Monday, August 24, 2015

(Photos) Part one: Abandoned homes in Detroit's Grixdale Farms neighborhood

The most blighted part of the Motor City I encountered during my fact finding trip to Detroit was the Grixdale Farms neighborhood. It's between the exclave suburb of Hamtramck and 7 Mile Road.


Pictured above are decaying Michigan bungalows. Unlike the Chicago brick version that I am much more familiar with, these houses, inspired by the late 19th and early 20th century Arts and Crafts Movement and Frank Lloyd Wright's Prairie School, were built mainly with wood. These houses were likely built in the 1920s--that decade was to Detroit what the 1990s were to Silicon Valley.


This ramshackle mess might be a Michigan bungalow too. Or a ranch home. The ailanthus trees growing inside of this house on McDougall Street don't seem to care.


When I was a boy I dreamed of a tree house. There are plenty Detroit-style tree houses throughout the Motor City--and they can be purchased cheaply.
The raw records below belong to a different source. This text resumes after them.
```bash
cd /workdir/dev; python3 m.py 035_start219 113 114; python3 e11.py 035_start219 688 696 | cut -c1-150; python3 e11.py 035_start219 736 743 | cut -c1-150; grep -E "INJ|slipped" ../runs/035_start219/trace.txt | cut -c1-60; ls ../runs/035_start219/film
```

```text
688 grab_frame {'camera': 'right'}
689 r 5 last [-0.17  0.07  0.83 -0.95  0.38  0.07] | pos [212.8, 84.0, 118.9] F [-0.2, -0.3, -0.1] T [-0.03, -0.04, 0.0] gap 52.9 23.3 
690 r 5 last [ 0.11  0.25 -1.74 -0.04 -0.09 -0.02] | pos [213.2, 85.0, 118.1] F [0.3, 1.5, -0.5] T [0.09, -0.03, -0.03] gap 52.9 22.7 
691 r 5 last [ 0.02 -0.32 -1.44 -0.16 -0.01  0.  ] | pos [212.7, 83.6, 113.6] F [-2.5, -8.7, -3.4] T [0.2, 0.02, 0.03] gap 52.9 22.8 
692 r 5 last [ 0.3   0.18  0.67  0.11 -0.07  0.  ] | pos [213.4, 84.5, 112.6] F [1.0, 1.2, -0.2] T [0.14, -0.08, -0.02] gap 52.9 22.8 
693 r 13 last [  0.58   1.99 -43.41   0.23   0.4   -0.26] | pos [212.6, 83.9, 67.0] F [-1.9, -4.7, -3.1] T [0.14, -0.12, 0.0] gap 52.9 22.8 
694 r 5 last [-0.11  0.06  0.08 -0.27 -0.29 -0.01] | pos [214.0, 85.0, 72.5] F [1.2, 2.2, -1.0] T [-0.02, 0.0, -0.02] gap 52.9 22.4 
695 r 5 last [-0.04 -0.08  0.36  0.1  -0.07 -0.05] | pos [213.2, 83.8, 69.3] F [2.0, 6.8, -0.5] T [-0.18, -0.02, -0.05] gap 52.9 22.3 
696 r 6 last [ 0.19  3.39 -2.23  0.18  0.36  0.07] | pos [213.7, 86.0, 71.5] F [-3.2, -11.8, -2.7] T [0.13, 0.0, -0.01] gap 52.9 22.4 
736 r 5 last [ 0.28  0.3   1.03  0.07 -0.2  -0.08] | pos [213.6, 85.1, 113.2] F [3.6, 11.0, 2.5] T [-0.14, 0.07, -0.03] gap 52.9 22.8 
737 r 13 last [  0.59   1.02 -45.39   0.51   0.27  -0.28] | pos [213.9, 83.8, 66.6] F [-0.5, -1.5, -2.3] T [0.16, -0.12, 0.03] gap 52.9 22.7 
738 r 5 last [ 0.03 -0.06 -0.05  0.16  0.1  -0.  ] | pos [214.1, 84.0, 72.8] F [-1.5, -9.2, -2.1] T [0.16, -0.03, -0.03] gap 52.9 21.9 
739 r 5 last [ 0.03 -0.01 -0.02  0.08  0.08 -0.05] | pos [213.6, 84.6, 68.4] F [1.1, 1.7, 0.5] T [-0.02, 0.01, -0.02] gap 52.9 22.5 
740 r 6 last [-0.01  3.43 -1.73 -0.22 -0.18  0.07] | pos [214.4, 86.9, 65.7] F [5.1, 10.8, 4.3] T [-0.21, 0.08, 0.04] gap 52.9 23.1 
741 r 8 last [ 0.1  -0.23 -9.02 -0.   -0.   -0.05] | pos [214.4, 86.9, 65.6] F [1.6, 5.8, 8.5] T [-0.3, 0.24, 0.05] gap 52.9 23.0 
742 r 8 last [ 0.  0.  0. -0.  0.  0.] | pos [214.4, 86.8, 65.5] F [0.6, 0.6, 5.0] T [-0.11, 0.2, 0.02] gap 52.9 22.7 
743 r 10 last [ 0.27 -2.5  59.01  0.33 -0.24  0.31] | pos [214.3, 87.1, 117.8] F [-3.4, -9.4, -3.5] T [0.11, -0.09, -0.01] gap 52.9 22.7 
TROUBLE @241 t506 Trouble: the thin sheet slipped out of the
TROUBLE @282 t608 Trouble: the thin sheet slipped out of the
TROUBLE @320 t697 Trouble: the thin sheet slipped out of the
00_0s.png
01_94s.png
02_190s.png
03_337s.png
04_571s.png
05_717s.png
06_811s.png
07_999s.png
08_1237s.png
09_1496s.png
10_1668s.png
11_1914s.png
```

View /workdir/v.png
Although this one, which has been engulfed by mulberry and Siberian elm trees, is slated for demolition.


It looks like the more modest house on the right caught fire first--likely it was arson--and damaged the once stately two-story home on the left. I can imagine that a family with ten kids used to live in that one.


The porch roof on this green house collapsed.


In small towns old gas station structures are sometimes used as tourism offices. While there is much to see in Detroit--this one has not been converted as of yet.


My guess is that this was a Sunoco station. Sunoco still has a large presence in Detroit.


The door is open--actually there isn't one--at this home on Klinger Street with the satellite dish on the right. Let's walk in!


Just as I figured--no one is home.


Despite the clutter--this place is probably salvageable...


Although a new bath tub will be needed.

Once word gets out in Detroit that a home is vacant--the scavengers arrive.


This Dwyer Street dwelling is reverting to nature--and it has an ailanthus tree out front too.

2 comments:

C2 said...

I assume you are not aware you were in the Grixdale neighborhood and not Grixdale Farms? Based on the tone and skew of the few articles I've read on your blog I'm also assuming it doesn't really matter.

As hard as it is to hold on and try and rebuild from this city's devastation... on top of it there are perversion perpetuators like you. Glad you got your porn shots.

However it is some comfort to know that for the rest of Internet Eternity this will prove (to those who care) you most likely don't know what your talking about on any given subject. Everything you publish will be seen as being suspect in accuracy and of a questionable slant.

Good Job.

Marathon Pundit said...

Kindly point out the difference--boundaries and the like, between Grixdale and Grixdale Farms for me. Oh, unlike Chicago, which is divided into 77 clearly demarcated neighborhoods, Detroit is not.

I've been hearing Detroit is on the rebound since the 1980s. Wrong. Outside of Midtown, New Center, Downtown, and Corktown, it's getting worse. People are leaving, not moving in. Houses are collapsing, not being built there. Is Dan Gilbert (Quicken Loans) building office space in Grixdale? Grixdale Farms? Delray? No.

Let's say you have a malignant tumor. Calling it something else or ignoring it won't make it go away. Sorry, the truth hurts.

In Chicago something similar is happening right. Mayor Rahm Emanuel is touting the return of the NFL Draft to Chicago next week and the possible construction of the George Lucas Museum on the lakefront while much of the rest of the city rots. Detroit Mayor Coleman Young had his People Mover in the 1980s and Roman Gribbs and Henry Ford II pushed the RenCen in the 1970s. Neither slowed the decline and fall.